10 Nov 2022
There is increasing demand for te ao Māori capability in Aotearoa across a range of sectors, including engineering. So, what is it, why is it important and how do you find it?
Te ao Māori (the Māori world) capability includes skill, knowledge and experience in the following key areas:
- te reo Māori (the Māori language)
- tikanga Māori (Māori customs and practices)
- engaging with Māori communities
- mātauranga Māori (Māori wisdom, knowledge and understanding)
- understanding of Aotearoa’s history and Te Tiriti o Waitangi (the Treaty of Waitangi).
There are a range of key drivers fuelling the increasing interest in te ao Māori capability. These include a vibrant and increasingly diverse Māori economy (worth an estimated $68 billion dollars in 2018) and a growing Māori population. There's also recognition that mātauranga Māori can provide unique and innovative ways of thinking and doing things and that te ao Māori values are highly progressive (for example deep commitment to the taiao (environment), an inter-generational and collective vs individualistic focus).
In addition, many organisations have recognised the need to engage authentically with Māori communities and stakeholders and have an increasing interest in organisational diversity and inclusion practices. There is also a growing commitment to honouring Te Tiriti o Waitangi and addressing historical inequity, plus a renaissance and rediscovering of identity by people with Māori whakapapa (genealogy/lineage/descent). It’s also worth pointing out that there are many non-Māori who have, or are developing, this capability.
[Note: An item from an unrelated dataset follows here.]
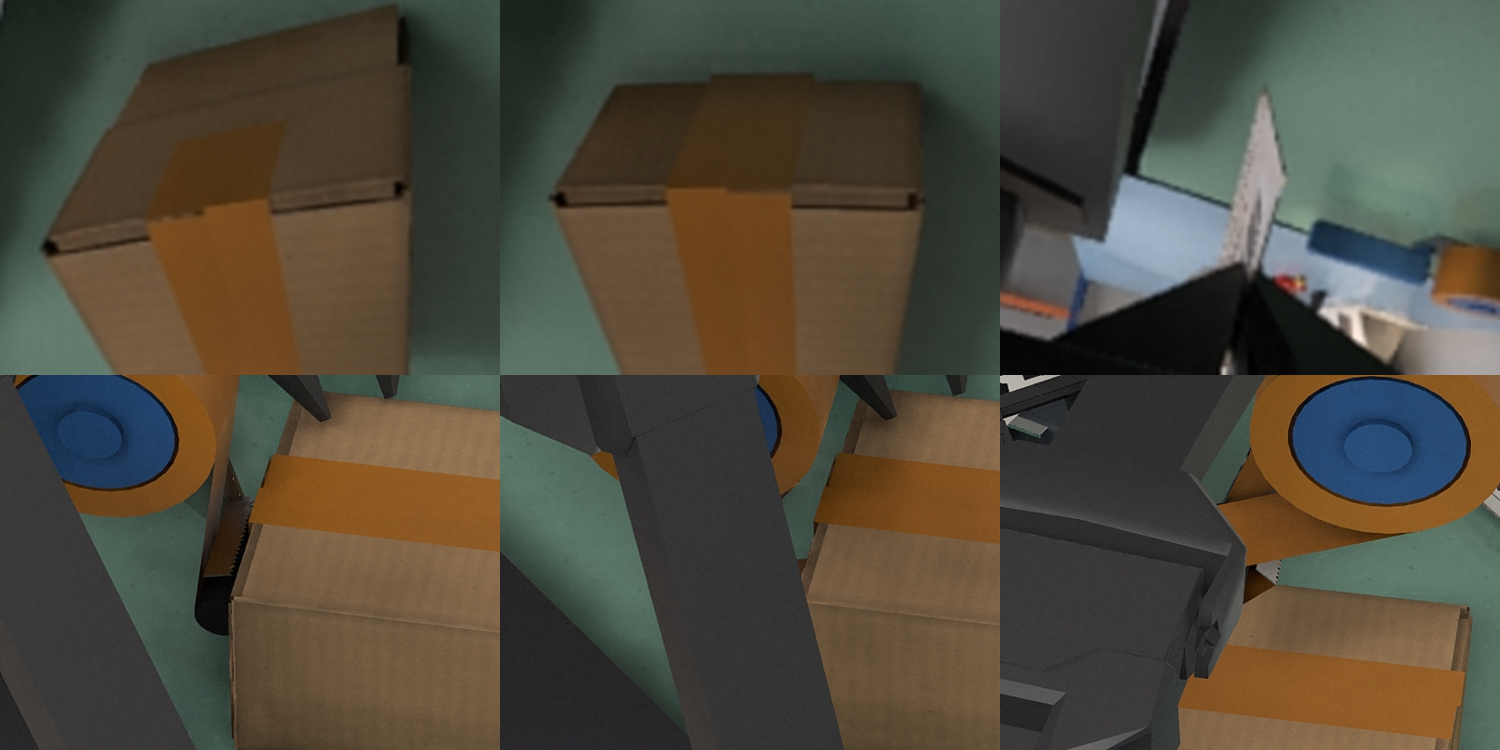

Attracting staff with te ao Māori capability
Like all talent shortages, there’s no silver bullet and success will come from a range of activities working together over a period of time. Employers need to look at how they attract candidates with te ao Māori capability. It's important to lead with purpose in any recruitment or public-facing material. Why an organisation exists, its purpose and values and what it is doing to improve outcomes for people, the environment and for Māori specifically are of key interest to job seekers and Māori job seekers in particular. Be sure to profile Māori leaders and kaimahi on public- facing material. Also, where appropriate, make use of te reo Māori in advertising and attraction materials.
Articulate and be explicit about what your organisation offers to employees (the employee value proposition). Tap into the networks of your existing kaimahi Māori (Māori employees) and/or advocates and reward referees. Employ strategic recruitment methods such as proactive recruitment and direct outreach to target individuals and talent pooling, welcoming interest from people even if you don’t have a vacancy available immediately. In addition, make use of Māori-focused job websites and recruitment agencies.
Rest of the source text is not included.